Come sempre accade nella produzione narrativa di Silvana Grasso, dall’ esordio con Nebbie di ddraunàra ed in modo via via più avvertito e consapevole con Il bastardo di Mautàna, L’albero di Giuda, sino alla Pupa di zucchero, la scrittura si carica di intensità interpretativa, di esibito spessore sperimentale somatizzando in un tessuto sintattico e linguistico dalla fitta tramatura dialettale, innervata di ascendenze classiche, sensazioni, colori, immagini sino alla più minuta venatura dei moti interiori, dalle sinuosità evocative alle virulente virate espressionistiche.

Ogni pagina di Disio, soprattutto laddove le vicende si radicano nel cuore della Sicilia ancestrale, nella selvatichezza stregata degli scenari naturali, si gonfia di rigoglio lessicale funambolico nelle iuncturae inedite, nell’esaltazione degli effetti di affabulazione fonica, allitterazioni, assonanze, iterazioni ritmiche in un groviglio inestricabile di aulico e prosaico:

"Tutt’intorno un serbaggiume di limoni e papaveri zingari tra la furia dell’erba, uno svenarsi d’acque in canaloni che allattavano cavoli cucùzze e lumìe, squarciando come lame di samurai la terra che aveva sete, sempre sete, e sucava acqua e fango e ne restava quartiàta ma integra, un gigantesco lievito di pane nero che al sole di mezzogiorno unchìava e squatrìava nelle sue carni d’effimera pasta.

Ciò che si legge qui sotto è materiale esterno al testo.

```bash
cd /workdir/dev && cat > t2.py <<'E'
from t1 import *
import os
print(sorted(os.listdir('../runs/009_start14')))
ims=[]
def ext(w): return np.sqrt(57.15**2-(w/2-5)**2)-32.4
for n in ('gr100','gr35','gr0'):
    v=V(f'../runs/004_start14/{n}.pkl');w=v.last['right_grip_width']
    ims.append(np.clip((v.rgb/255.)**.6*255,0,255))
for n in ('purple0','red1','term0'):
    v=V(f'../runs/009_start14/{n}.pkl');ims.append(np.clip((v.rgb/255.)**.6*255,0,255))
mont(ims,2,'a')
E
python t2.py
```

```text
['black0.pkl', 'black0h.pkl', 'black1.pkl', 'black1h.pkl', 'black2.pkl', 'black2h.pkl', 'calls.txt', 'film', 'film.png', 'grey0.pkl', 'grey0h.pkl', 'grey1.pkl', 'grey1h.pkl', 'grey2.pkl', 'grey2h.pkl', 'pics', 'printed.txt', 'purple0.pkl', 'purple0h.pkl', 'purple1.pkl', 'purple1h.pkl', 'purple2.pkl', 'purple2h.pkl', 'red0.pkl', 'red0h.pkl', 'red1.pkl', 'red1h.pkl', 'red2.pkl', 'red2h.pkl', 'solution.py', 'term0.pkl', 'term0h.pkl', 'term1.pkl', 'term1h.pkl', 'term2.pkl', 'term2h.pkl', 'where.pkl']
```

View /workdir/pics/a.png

Sbuffi di trifoglio in ogni buca, in ogni crepa di muro, in ogni vagina di pozzo."

Altrove, quando la provocazione sociale cresce, l’oltranzismo stilistico si fa più sfrontato e le “escrescenze” tumorali dell’edilizia sanitaria ‘malata’ prendono corpo in metafore, neologismi, mescidazioni dialettali ardite:

"Di anno in anno pinnuliàvano, sminchiàvano o ramiàvano divisioni nuove e sofisticate […] orrendi fibromi in calcestruzzo gondolanti tra amputati o ingrassati arti in vetroresina, branchie e pinnàculi in cemento."

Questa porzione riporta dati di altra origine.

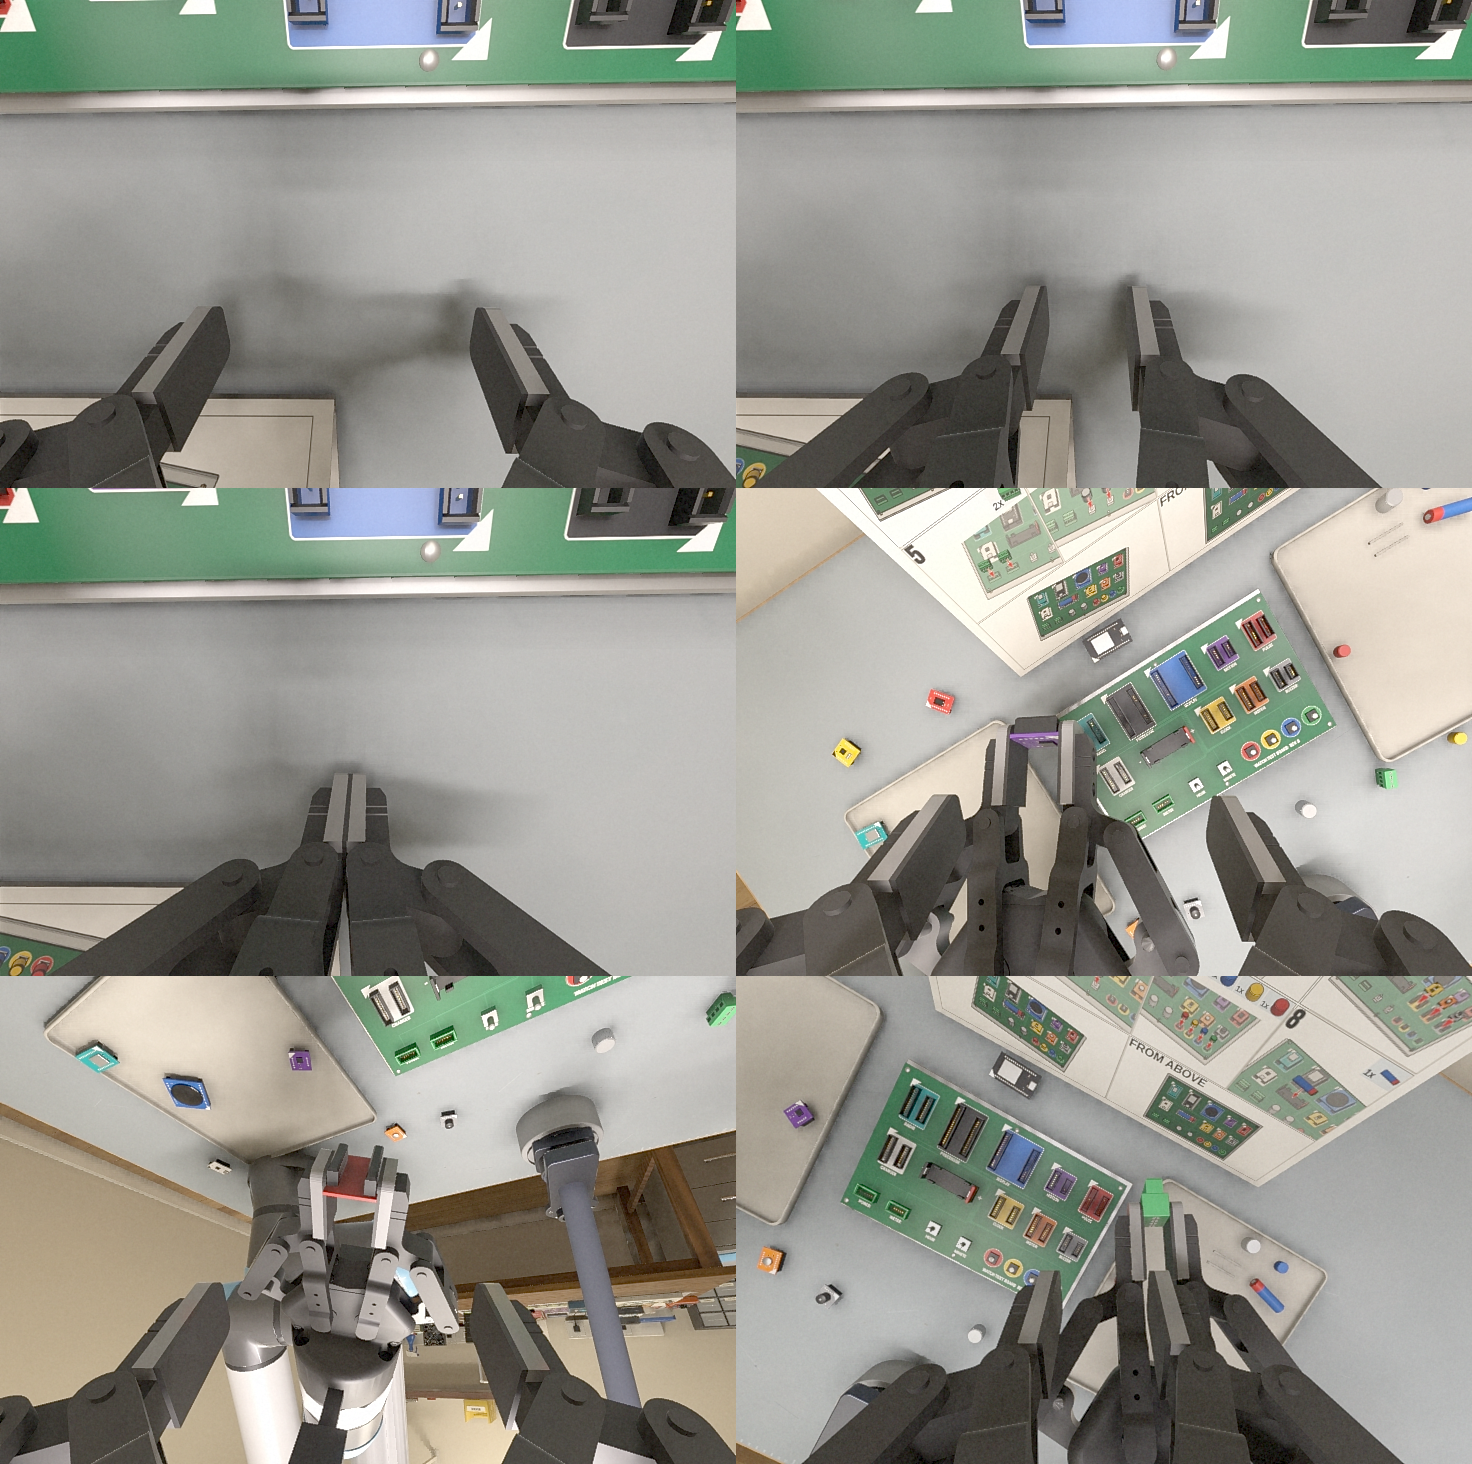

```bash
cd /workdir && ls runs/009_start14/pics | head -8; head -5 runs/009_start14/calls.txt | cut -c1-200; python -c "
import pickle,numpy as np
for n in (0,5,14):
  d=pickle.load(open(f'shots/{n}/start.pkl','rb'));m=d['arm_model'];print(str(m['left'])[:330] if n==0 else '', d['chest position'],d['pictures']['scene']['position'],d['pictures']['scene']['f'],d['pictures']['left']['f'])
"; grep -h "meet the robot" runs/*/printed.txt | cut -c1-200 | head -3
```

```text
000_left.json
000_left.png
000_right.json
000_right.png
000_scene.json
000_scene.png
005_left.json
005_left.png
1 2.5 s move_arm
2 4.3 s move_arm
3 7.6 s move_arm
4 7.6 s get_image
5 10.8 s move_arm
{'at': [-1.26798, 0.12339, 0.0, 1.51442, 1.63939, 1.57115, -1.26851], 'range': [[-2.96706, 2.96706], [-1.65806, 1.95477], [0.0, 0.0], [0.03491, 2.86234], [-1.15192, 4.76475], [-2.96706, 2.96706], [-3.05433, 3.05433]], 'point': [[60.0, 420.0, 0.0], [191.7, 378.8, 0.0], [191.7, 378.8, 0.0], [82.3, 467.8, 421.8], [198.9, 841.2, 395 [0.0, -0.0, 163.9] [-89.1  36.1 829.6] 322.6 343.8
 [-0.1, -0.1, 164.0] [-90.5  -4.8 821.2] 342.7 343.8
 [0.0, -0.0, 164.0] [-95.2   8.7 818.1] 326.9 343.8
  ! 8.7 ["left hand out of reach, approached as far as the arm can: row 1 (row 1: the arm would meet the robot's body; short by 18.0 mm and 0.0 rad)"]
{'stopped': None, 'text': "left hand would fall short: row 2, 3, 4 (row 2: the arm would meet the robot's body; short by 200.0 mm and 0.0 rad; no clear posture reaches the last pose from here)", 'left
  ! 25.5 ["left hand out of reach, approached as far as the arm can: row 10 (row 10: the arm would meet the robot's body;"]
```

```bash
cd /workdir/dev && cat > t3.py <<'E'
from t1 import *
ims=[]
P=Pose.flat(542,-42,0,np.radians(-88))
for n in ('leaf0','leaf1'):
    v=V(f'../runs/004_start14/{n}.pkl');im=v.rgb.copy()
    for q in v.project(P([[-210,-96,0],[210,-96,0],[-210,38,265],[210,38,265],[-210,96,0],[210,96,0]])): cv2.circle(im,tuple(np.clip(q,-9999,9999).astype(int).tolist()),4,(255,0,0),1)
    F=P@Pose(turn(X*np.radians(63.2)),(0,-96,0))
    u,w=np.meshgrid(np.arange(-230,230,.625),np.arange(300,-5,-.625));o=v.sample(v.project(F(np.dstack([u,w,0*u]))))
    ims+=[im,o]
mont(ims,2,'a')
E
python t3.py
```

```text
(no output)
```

Più che nel prorompente empito di denuncia civile, la Sicilia di Silvana Grasso è in questa feracità ipertrofica della parola, nell’audacia trasgressiva che vuol fare della scrittura strumento di eversione ed insieme veicolo di rivalsa intellettuale.

Mito e storia, “necrosi” e “resurrezione” si contaminano e confliggono nella terra di Vulcano e Galatea dove può ancora “rinascere ogni cosa” se ancora ci ballano le Sirene, le notti di luna piena mentre all’orizzonte il “Cielo invagina nel Mare come un’aureola sulla testa d’un santo”.